Feast of the Circumcision of Our Lord and Savior Jesus Christ and of St Basil the Great
Anno Domini 2020, January 1


OUR REFLECTIONS hitherto have directed our glance backwards to the widespread ruin left by the Western Enlightenment. But we are now faced with a serious question. What can we do, we whom Providence has placed in this situation, if we intend not to allow ourselves to drift passively down the stream of events, but rather to check this progressive decadence?

To answer this question seriously we must first of all clear up some preliminary questions which appear to be blocking the way to a solution of this fundamental problem of the age.

The first of these preliminary questions is this: is it still possible in principle to arrest a destiny so overwhelmingly powerful because it is the result of an accumulation of energy which has proceeded unchecked for three or four centuries? This is no idle question. The pessimism in both life and culture that has existed ever since the beginning of the nineteenth century is sufficient proof how far Western man has lost his old belief in the power of the mind and free will, which still dominated the eighteenth century, with its boundless confidence in reason. Contemporary fatalism, as manifested, for example, in the historical philosophy of Oswald Spengler, has proclaimed to the entire world that man must be regarded as simply the passive channel through which flows a stream of cosmic process wholly determined by natural law, which leaves no room for personal action.

If, in reaction against this conception, a handful of idealists take refuge in an equally one-sided method and attempt to hide with a few cheap idealistic declarations the tremendous burden of fatality which at present presses so hard upon us, this rash idealism is just as blind as the blind fatalism it combats. We have but to consider the difficult problems involved by the modern economic system, indeed by the entire machinery of that civilization which we serve, to realize that this potent destiny which we ourselves have prepared cannot be averted by an airy wave of the hand. Even the man who withdraws from the contemporary world into a lonely Thebaid soon discovers that the tentacles of civilization reach him even there, for the monasteries of today make use of the comforts of modern civilization, however determined their rejection of the spirit which that civilization represents.

Or consider the Machiavellian principle of autonomy accepted as the political principle of the modern state.
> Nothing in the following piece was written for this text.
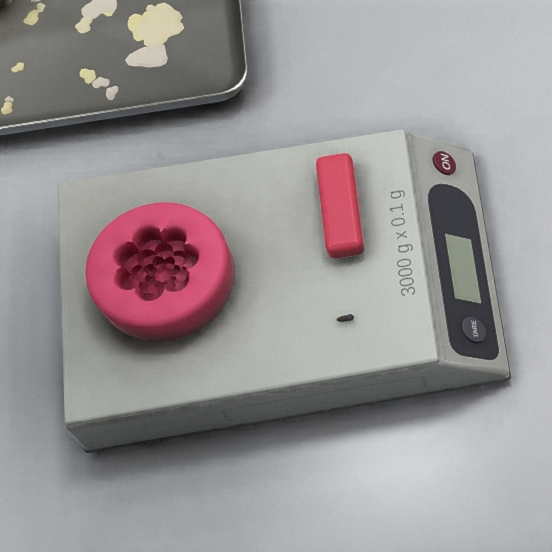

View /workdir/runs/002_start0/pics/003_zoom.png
How could a Christian statesman today absolutely reject this political bestiality, and build up his state entirely on the foundation of the Christian ideal of love? Obviously he could not, for by such an attempt either he would gravely imperil the existence of his country, or his own career as a statesman would speedily be cut short by an all-powerful public opinion. 

We are therefore compelled to recognize both alike; the objective burden of destiny, on the one hand, and, on the other, the power of ideas, freedom, and personal action. But we must not ignore the constantly shifting relation in which, historically, these two factors of liberty and fate stand to one another. The opinion of Hegel, for instance, that history consists of a beeline progress towards freedom, must be emphatically rejected. There is no constancy whatever in the relationship between these two historical forces, liberty and fate. On the contrary, the latter force, fate, is always developing by its own momentum until the opposing force, freedom, seems reduced to the minimum of a mere potentiality. The marvel is that this mere potentiality of freedom though faced by a fatality grown so excessively powerful is sufficient to enable the human will to rise superior to fate, and, at times, with such catastrophic force that in one night, so to speak, it uproots the jungle of poisonous growths fostered for an entire age by a destiny whose sway had known no check. This occurs whenever personalities inspired by a fervent belief in their mission intervene at the right moment in the causally determined course of events. The example of a man like St. Francis in the thirteenth century should prove to us how erroneous is the doctrine, recently advanced by Max Scheler, that ideal factors are impotent in face of real factors; that is, we regard the former not, like Hegel, as ideas acting impersonally, but in that concrete form in which alone ideas normally take shape, namely personalities, inspired by a powerful faith, which have always been, through the world’s history, the agents of the Eternal.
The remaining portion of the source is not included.